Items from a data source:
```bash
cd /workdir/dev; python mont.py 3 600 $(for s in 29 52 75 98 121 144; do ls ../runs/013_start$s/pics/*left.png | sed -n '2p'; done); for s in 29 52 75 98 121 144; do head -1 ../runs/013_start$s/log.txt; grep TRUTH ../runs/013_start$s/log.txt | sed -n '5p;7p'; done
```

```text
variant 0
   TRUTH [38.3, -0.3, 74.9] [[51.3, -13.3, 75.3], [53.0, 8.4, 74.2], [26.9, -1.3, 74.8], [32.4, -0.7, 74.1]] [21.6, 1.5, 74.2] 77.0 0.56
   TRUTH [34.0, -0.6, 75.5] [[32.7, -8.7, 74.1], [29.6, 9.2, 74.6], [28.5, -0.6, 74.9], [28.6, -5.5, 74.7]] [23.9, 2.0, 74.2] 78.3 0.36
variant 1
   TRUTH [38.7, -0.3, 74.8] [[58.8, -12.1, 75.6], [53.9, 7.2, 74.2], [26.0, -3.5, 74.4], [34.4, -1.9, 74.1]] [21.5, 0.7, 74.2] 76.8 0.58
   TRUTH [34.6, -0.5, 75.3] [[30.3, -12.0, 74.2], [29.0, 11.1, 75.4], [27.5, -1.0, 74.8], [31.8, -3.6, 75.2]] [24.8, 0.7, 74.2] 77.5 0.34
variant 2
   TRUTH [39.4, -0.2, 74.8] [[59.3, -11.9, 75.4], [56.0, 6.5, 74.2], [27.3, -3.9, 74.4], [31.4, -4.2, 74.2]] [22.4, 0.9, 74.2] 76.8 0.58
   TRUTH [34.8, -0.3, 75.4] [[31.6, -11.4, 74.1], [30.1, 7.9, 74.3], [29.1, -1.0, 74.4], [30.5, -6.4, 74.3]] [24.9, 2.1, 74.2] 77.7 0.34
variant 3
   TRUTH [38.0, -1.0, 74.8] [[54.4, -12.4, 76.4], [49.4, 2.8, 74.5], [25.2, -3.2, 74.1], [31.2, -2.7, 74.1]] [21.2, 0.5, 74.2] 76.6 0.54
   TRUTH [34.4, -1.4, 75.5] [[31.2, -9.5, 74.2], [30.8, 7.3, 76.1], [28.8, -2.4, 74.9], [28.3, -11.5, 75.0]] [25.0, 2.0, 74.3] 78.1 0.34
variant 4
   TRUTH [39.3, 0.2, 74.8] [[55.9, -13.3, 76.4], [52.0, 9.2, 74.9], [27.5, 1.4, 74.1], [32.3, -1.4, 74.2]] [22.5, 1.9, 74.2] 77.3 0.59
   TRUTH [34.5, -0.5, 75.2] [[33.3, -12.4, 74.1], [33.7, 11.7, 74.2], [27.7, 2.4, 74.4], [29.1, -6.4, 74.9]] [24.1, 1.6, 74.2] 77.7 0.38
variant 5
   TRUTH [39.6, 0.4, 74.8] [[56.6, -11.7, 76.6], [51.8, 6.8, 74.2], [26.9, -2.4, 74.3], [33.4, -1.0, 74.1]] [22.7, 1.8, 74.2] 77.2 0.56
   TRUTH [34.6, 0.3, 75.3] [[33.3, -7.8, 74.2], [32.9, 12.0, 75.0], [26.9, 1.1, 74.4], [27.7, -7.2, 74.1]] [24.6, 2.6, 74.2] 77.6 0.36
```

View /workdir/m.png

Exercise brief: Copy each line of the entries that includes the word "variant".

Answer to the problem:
variant 0
variant 1
variant 2
variant 3
variant 4
variant 5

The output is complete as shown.